A l’heure du crime - ou du petit Jésus dans la crèche, selon comme on entend la chose - parce qu’il a, sans doute, quelques grammes de trop, une version moins romantique de l’histoire échappe au truand : à cause d’un ralentisseur pris un peu vite, il aurait fait quelques tonneaux, assis à la place du mort. « J’avais le bras à la fenêtre, pour fumer sans déranger… »

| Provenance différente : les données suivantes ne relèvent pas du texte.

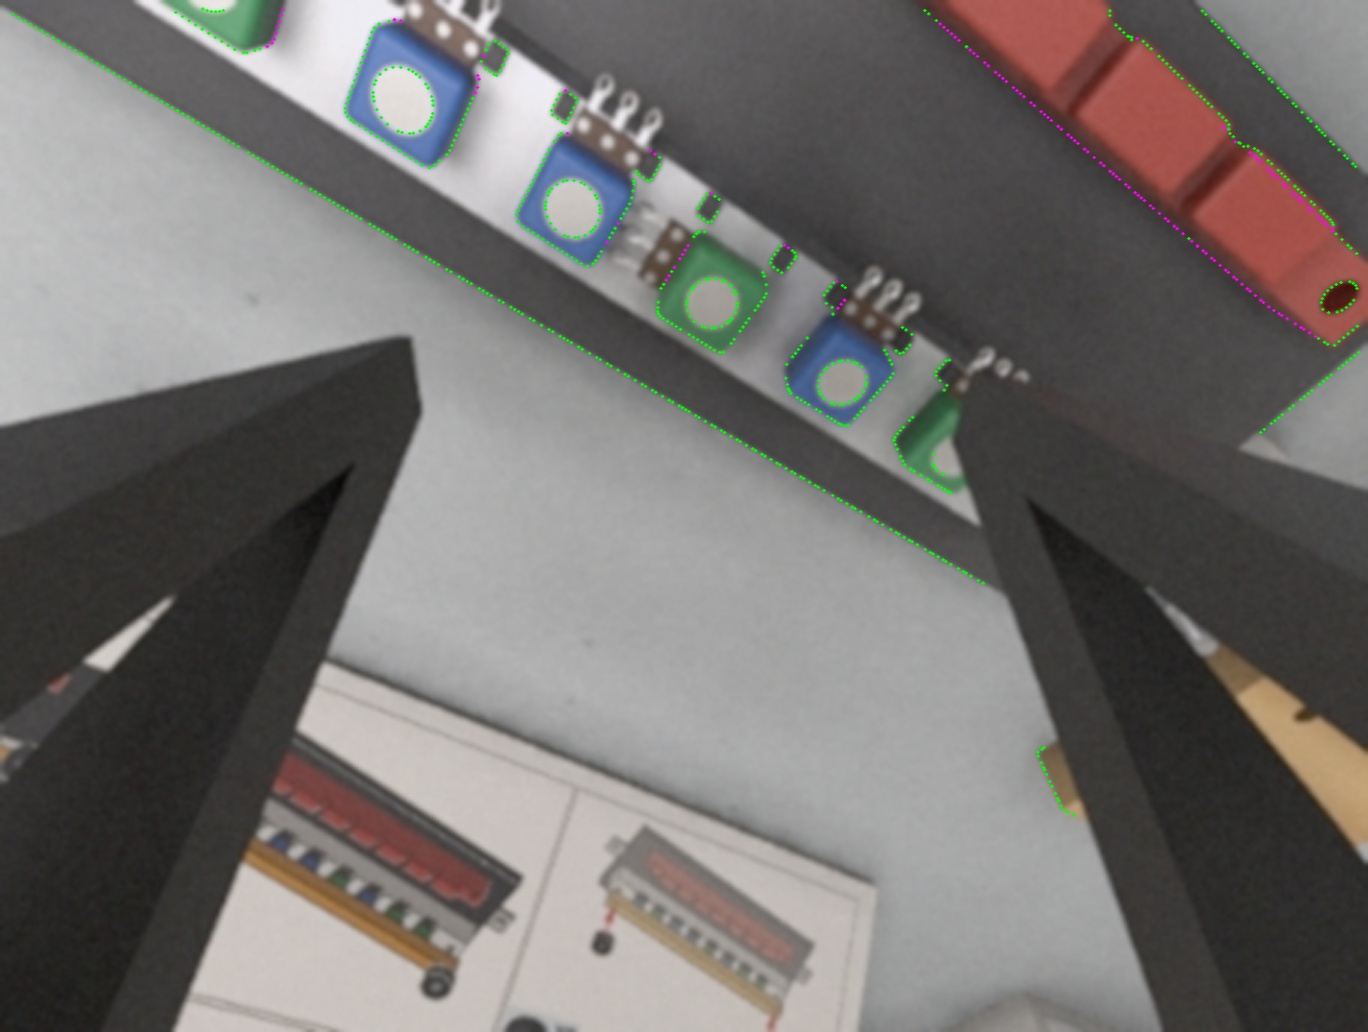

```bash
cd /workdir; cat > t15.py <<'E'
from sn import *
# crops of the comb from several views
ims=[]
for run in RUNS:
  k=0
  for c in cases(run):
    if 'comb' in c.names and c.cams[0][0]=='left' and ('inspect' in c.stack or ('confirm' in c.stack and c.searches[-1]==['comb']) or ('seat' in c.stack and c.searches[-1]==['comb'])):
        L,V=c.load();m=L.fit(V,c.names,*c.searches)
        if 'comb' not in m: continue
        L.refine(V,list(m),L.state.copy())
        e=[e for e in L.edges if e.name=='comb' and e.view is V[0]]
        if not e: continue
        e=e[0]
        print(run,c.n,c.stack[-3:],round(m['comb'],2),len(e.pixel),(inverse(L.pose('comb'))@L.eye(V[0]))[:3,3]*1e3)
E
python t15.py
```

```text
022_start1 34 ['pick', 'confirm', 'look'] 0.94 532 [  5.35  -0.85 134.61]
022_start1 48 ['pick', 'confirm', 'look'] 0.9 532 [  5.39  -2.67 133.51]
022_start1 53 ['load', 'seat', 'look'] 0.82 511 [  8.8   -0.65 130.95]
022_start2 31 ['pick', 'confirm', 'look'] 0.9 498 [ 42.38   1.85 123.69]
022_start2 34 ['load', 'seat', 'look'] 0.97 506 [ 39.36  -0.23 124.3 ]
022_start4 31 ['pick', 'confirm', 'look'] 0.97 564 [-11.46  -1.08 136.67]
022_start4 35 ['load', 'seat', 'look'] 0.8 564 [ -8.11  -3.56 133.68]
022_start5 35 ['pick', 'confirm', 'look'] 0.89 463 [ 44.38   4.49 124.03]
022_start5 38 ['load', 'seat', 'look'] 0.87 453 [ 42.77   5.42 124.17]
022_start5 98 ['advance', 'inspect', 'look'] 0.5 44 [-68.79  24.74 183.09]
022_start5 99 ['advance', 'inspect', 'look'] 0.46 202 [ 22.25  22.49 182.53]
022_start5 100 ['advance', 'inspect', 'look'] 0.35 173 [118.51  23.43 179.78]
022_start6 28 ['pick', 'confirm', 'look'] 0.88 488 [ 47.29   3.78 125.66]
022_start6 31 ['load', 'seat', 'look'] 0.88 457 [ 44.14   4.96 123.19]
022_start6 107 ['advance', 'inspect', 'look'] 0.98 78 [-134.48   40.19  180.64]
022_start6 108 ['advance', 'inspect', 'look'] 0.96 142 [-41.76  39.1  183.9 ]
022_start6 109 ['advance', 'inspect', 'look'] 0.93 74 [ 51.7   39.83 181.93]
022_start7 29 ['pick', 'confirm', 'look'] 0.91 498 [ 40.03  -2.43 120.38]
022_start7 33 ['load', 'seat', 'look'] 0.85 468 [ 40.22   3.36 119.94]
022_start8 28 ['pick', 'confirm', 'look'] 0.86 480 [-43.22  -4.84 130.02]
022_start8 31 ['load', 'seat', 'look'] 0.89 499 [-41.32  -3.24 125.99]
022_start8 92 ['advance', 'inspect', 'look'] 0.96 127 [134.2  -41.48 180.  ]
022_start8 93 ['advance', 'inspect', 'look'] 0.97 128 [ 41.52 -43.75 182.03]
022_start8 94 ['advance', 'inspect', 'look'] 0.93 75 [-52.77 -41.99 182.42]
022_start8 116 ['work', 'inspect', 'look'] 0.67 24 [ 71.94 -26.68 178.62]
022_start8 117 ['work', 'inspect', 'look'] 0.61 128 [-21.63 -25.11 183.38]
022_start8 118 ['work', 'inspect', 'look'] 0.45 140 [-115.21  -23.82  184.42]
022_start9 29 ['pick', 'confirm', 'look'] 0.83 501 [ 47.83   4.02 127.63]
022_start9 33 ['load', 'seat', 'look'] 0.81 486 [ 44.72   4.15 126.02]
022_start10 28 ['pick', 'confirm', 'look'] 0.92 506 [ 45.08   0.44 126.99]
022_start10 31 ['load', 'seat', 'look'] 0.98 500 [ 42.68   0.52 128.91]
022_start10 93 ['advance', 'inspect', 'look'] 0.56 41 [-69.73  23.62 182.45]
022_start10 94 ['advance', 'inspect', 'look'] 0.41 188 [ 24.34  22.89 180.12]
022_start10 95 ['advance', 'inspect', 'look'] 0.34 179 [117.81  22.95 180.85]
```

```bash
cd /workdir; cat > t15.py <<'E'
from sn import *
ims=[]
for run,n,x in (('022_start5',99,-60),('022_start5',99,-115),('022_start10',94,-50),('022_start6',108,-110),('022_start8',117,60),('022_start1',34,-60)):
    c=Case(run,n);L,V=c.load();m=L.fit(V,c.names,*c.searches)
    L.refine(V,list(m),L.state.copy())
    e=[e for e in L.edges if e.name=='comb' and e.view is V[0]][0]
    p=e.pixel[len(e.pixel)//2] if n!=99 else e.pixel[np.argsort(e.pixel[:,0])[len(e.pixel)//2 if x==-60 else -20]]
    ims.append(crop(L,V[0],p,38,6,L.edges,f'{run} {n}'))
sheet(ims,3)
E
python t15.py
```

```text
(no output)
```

Manifestement, la variante retombe à plat. L’assistance qui, l’instant d’avant, se pressait, avide, autour de lui, s’éparpille alors, déçue.
Si l’on peut tirer une morale de cette histoire de bandit manchot et de gendarme couché, c’est que la vérité n’est jamais sûre, et qu’une farce bien épicée fait mieux recette que nature.